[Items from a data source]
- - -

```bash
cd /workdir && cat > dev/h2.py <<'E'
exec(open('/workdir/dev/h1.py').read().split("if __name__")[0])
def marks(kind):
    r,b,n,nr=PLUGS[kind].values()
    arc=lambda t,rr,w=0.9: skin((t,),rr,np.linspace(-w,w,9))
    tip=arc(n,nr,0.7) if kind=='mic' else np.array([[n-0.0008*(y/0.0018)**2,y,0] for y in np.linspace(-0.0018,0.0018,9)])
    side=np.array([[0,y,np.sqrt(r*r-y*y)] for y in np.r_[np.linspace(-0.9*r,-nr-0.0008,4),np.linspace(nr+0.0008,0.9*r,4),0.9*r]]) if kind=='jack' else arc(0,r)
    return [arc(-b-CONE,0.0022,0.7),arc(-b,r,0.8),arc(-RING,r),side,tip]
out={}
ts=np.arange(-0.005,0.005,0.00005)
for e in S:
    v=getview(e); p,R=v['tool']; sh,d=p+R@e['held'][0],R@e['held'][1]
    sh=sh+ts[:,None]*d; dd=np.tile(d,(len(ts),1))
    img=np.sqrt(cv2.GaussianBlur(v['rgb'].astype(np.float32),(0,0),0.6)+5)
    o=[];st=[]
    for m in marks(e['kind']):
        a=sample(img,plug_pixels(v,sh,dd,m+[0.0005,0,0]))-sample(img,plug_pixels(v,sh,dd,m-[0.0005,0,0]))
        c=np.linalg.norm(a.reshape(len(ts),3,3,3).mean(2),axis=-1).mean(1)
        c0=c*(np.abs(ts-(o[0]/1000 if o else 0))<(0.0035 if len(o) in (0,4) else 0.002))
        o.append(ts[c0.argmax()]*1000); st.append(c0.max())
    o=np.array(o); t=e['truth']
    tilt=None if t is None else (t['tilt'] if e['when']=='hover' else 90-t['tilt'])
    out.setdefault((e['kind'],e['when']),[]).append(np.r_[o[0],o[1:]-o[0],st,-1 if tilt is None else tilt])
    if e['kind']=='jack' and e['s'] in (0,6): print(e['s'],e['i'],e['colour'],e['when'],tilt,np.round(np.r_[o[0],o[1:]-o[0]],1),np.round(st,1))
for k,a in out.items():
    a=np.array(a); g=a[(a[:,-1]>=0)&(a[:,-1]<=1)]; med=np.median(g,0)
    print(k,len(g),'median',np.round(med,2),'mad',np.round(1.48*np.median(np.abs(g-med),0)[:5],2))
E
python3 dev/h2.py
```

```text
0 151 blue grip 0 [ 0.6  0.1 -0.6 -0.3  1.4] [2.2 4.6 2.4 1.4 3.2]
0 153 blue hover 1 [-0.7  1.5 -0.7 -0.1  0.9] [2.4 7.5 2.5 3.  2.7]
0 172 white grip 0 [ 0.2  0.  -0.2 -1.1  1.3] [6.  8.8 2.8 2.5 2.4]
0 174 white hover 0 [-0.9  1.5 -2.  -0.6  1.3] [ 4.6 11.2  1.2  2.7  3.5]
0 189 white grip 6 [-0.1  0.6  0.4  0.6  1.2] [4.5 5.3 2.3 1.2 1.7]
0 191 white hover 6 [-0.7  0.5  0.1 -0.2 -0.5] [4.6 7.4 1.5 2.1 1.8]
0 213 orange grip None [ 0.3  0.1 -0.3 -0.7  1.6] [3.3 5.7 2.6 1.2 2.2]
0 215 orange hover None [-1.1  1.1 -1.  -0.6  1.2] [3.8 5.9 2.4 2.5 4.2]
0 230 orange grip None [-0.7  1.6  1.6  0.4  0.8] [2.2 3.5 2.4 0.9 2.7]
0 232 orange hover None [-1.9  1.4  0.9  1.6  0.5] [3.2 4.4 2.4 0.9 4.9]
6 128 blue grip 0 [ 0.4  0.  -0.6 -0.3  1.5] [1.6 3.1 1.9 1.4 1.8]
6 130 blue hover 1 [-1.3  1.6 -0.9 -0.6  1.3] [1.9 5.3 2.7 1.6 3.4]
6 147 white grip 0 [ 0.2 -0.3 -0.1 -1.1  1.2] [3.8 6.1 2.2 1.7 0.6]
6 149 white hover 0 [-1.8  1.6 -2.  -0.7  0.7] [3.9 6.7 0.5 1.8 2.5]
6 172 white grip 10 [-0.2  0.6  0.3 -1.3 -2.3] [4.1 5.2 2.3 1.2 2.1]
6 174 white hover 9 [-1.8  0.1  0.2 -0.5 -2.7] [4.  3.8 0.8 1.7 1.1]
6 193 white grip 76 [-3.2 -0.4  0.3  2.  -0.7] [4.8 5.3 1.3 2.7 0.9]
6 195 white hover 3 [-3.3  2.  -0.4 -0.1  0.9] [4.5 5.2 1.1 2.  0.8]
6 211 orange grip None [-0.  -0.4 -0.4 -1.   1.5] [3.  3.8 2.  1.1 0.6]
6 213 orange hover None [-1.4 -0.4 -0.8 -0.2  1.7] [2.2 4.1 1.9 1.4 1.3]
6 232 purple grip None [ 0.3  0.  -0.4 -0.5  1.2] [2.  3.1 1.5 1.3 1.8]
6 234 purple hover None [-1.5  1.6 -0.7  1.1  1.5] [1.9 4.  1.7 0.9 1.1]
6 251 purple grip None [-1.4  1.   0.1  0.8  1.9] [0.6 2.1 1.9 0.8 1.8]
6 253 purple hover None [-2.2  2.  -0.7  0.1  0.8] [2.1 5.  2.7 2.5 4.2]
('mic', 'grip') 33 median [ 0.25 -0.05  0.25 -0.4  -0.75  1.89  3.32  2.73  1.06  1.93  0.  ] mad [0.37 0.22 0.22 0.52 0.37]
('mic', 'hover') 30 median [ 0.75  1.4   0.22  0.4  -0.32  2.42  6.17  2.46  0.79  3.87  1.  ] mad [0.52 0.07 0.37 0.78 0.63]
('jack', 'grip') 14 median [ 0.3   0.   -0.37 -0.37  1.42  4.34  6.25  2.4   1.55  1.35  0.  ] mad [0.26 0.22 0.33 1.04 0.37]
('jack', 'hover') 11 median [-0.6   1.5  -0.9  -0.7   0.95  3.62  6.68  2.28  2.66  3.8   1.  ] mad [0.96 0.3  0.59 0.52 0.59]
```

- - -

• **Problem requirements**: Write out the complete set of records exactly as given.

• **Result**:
```bash
cd /workdir && cat > dev/h2.py <<'E'
exec(open('/workdir/dev/h1.py').read().split("if __name__")[0])
def marks(kind):
    r,b,n,nr=PLUGS[kind].values()
    arc=lambda t,rr,w=0.9: skin((t,),rr,np.linspace(-w,w,9))
    tip=arc(n,nr,0.7) if kind=='mic' else np.array([[n-0.0008*(y/0.0018)**2,y,0] for y in np.linspace(-0.0018,0.0018,9)])
    side=np.array([[0,y,np.sqrt(r*r-y*y)] for y in np.r_[np.linspace(-0.9*r,-nr-0.0008,4),np.linspace(nr+0.0008,0.9*r,4),0.9*r]]) if kind=='jack' else arc(0,r)
    return [arc(-b-CONE,0.0022,0.7),arc(-b,r,0.8),arc(-RING,r),side,tip]
out={}
ts=np.arange(-0.005,0.005,0.00005)
for e in S:
    v=getview(e); p,R=v['tool']; sh,d=p+R@e['held'][0],R@e['held'][1]
    sh=sh+ts[:,None]*d; dd=np.tile(d,(len(ts),1))
    img=np.sqrt(cv2.GaussianBlur(v['rgb'].astype(np.float32),(0,0),0.6)+5)
    o=[];st=[]
    for m in marks(e['kind']):
        a=sample(img,plug_pixels(v,sh,dd,m+[0.0005,0,0]))-sample(img,plug_pixels(v,sh,dd,m-[0.0005,0,0]))
        c=np.linalg.norm(a.reshape(len(ts),3,3,3).mean(2),axis=-1).mean(1)
        c0=c*(np.abs(ts-(o[0]/1000 if o else 0))<(0.0035 if len(o) in (0,4) else 0.002))
        o.append(ts[c0.argmax()]*1000); st.append(c0.max())
    o=np.array(o); t=e['truth']
    tilt=None if t is None else (t['tilt'] if e['when']=='hover' else 90-t['tilt'])
    out.setdefault((e['kind'],e['when']),[]).append(np.r_[o[0],o[1:]-o[0],st,-1 if tilt is None else tilt])
    if e['kind']=='jack' and e['s'] in (0,6): print(e['s'],e['i'],e['colour'],e['when'],tilt,np.round(np.r_[o[0],o[1:]-o[0]],1),np.round(st,1))
for k,a in out.items():
    a=np.array(a); g=a[(a[:,-1]>=0)&(a[:,-1]<=1)]; med=np.median(g,0)
    print(k,len(g),'median',np.round(med,2),'mad',np.round(1.48*np.median(np.abs(g-med),0)[:5],2))
E
python3 dev/h2.py
```

```text
0 151 blue grip 0 [ 0.6  0.1 -0.6 -0.3  1.4] [2.2 4.6 2.4 1.4 3.2]
0 153 blue hover 1 [-0.7  1.5 -0.7 -0.1  0.9] [2.4 7.5 2.5 3.  2.7]
0 172 white grip 0 [ 0.2  0.  -0.2 -1.1  1.3] [6.  8.8 2.8 2.5 2.4]
0 174 white hover 0 [-0.9  1.5 -2.  -0.6  1.3] [ 4.6 11.2  1.2  2.7  3.5]
0 189 white grip 6 [-0.1  0.6  0.4  0.6  1.2] [4.5 5.3 2.3 1.2 1.7]
0 191 white hover 6 [-0.7  0.5  0.1 -0.2 -0.5] [4.6 7.4 1.5 2.1 1.8]
0 213 orange grip None [ 0.3  0.1 -0.3 -0.7  1.6] [3.3 5.7 2.6 1.2 2.2]
0 215 orange hover None [-1.1  1.1 -1.  -0.6  1.2] [3.8 5.9 2.4 2.5 4.2]
0 230 orange grip None [-0.7  1.6  1.6  0.4  0.8] [2.2 3.5 2.4 0.9 2.7]
0 232 orange hover None [-1.9  1.4  0.9  1.6  0.5] [3.2 4.4 2.4 0.9 4.9]
6 128 blue grip 0 [ 0.4  0.  -0.6 -0.3  1.5] [1.6 3.1 1.9 1.4 1.8]
6 130 blue hover 1 [-1.3  1.6 -0.9 -0.6  1.3] [1.9 5.3 2.7 1.6 3.4]
6 147 white grip 0 [ 0.2 -0.3 -0.1 -1.1  1.2] [3.8 6.1 2.2 1.7 0.6]
6 149 white hover 0 [-1.8  1.6 -2.  -0.7  0.7] [3.9 6.7 0.5 1.8 2.5]
6 172 white grip 10 [-0.2  0.6  0.3 -1.3 -2.3] [4.1 5.2 2.3 1.2 2.1]
6 174 white hover 9 [-1.8  0.1  0.2 -0.5 -2.7] [4.  3.8 0.8 1.7 1.1]
6 193 white grip 76 [-3.2 -0.4  0.3  2.  -0.7] [4.8 5.3 1.3 2.7 0.9]
6 195 white hover 3 [-3.3  2.  -0.4 -0.1  0.9] [4.5 5.2 1.1 2.  0.8]
6 211 orange grip None [-0.  -0.4 -0.4 -1.   1.5] [3.  3.8 2.  1.1 0.6]
6 213 orange hover None [-1.4 -0.4 -0.8 -0.2  1.7] [2.2 4.1 1.9 1.4 1.3]
6 232 purple grip None [ 0.3  0.  -0.4 -0.5  1.2] [2.  3.1 1.5 1.3 1.8]
6 234 purple hover None [-1.5  1.6 -0.7  1.1  1.5] [1.9 4.  1.7 0.9 1.1]
6 251 purple grip None [-1.4  1.   0.1  0.8  1.9] [0.6 2.1 1.9 0.8 1.8]
6 253 purple hover None [-2.2  2.  -0.7  0.1  0.8] [2.1 5.  2.7 2.5 4.2]
('mic', 'grip') 33 median [ 0.25 -0.05  0.25 -0.4  -0.75  1.89  3.32  2.73  1.06  1.93  0.  ] mad [0.37 0.22 0.22 0.52 0.37]
('mic', 'hover') 30 median [ 0.75  1.4   0.22  0.4  -0.32  2.42  6.17  2.46  0.79  3.87  1.  ] mad [0.52 0.07 0.37 0.78 0.63]
('jack', 'grip') 14 median [ 0.3   0.   -0.37 -0.37  1.42  4.34  6.25  2.4   1.55  1.35  0.  ] mad [0.26 0.22 0.33 1.04 0.37]
('jack', 'hover') 11 median [-0.6   1.5  -0.9  -0.7   0.95  3.62  6.68  2.28  2.66  3.8   1.  ] mad [0.96 0.3  0.59 0.52 0.59]
```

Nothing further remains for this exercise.